This isn’t something I talk about much. My dad’s 2nd ex-wife was incredibly emotionally and verbally abusive to me from the age of 9 to about 14 until I was able to live with my mom. Apparently she was physically and sexually abusive to sister when she would visit alone. She was also physically abusive to my dad. When my dad finally divorced her, he said he was grateful we all made it out alive. He apologized for everything, and it took me a bit, but I have forgiven him. He was so fucking trapped — he was worried she would kill him or my sister and me if he left her. She had borderline personality disorder. Could go into all the crazy shit she did, but it’d be a book. She is facing felony charges currently and has domestic violence already on her record.

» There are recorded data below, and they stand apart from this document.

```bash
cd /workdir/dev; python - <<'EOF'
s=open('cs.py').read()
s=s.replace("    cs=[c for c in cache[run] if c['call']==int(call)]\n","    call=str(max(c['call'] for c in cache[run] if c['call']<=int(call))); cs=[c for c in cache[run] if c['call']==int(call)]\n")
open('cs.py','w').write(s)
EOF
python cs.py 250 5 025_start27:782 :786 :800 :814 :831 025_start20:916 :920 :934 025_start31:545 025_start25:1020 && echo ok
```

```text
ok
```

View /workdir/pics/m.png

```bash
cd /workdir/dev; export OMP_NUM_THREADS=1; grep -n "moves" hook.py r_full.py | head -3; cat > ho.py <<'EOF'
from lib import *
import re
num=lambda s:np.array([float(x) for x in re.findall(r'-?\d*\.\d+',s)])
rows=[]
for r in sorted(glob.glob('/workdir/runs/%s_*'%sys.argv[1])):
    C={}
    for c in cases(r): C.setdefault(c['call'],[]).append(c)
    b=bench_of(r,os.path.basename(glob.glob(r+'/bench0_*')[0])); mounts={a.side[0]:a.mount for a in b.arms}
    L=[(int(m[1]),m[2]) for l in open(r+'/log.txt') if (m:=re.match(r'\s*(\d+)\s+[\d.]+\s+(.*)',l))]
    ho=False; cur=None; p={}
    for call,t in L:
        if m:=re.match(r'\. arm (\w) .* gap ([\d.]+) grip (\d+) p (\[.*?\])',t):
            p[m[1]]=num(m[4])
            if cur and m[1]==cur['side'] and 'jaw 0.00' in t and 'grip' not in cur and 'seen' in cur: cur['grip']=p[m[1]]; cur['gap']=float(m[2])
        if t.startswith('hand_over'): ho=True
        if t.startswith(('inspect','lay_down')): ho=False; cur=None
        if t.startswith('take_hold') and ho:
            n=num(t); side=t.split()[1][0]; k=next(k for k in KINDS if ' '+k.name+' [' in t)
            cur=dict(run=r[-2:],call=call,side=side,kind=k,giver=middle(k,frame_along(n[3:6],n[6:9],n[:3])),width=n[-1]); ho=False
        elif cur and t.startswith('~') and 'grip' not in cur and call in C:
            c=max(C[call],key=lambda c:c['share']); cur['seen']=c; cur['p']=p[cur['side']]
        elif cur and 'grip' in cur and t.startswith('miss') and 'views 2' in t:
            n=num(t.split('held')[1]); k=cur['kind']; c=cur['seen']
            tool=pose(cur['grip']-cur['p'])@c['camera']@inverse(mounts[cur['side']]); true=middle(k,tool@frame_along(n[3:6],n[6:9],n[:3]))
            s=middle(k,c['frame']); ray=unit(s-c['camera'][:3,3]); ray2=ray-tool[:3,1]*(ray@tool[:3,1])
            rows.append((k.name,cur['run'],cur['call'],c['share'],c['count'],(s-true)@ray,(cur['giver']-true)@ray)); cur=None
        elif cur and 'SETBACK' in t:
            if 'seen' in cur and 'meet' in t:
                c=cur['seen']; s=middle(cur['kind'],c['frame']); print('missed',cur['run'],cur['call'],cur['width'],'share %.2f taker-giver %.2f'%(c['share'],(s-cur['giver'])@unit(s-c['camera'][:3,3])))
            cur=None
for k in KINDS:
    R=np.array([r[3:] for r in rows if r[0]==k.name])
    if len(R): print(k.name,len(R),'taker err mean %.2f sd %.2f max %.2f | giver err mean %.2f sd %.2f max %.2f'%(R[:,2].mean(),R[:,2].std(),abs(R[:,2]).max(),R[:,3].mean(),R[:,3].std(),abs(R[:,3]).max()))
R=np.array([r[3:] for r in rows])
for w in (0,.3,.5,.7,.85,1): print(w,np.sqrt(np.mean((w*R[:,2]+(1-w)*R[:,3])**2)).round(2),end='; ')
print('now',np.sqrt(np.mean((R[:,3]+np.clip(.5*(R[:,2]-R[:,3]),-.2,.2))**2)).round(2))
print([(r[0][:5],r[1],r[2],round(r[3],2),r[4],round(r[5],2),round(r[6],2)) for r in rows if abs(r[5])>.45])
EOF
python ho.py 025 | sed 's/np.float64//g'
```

My dad and I since have a very solid relationship. Not the typical father son relationship per se, but he is a big part of my life now. He shows up to every bodybuilding show and helps with my health stuff with gear, as he’s a doctor. He’s an alcoholic now, as I know he uses it to numb the pain of living with the guilt of putting us through hell. Anytime it comes up, he just bursts into tears. It’s truly heartbreaking knowing he lives with this and nothing anyone can do will fix it.
I am definitely grateful i didn’t go through anything more than what I did, but man, I feel some guilt for what my sister and dad went through. I’m thankful to god for truly protecting us through it and allowing me to fully process everything and get on with my life. My sister struggles immensely to this day, and she has a lot of residual trauma.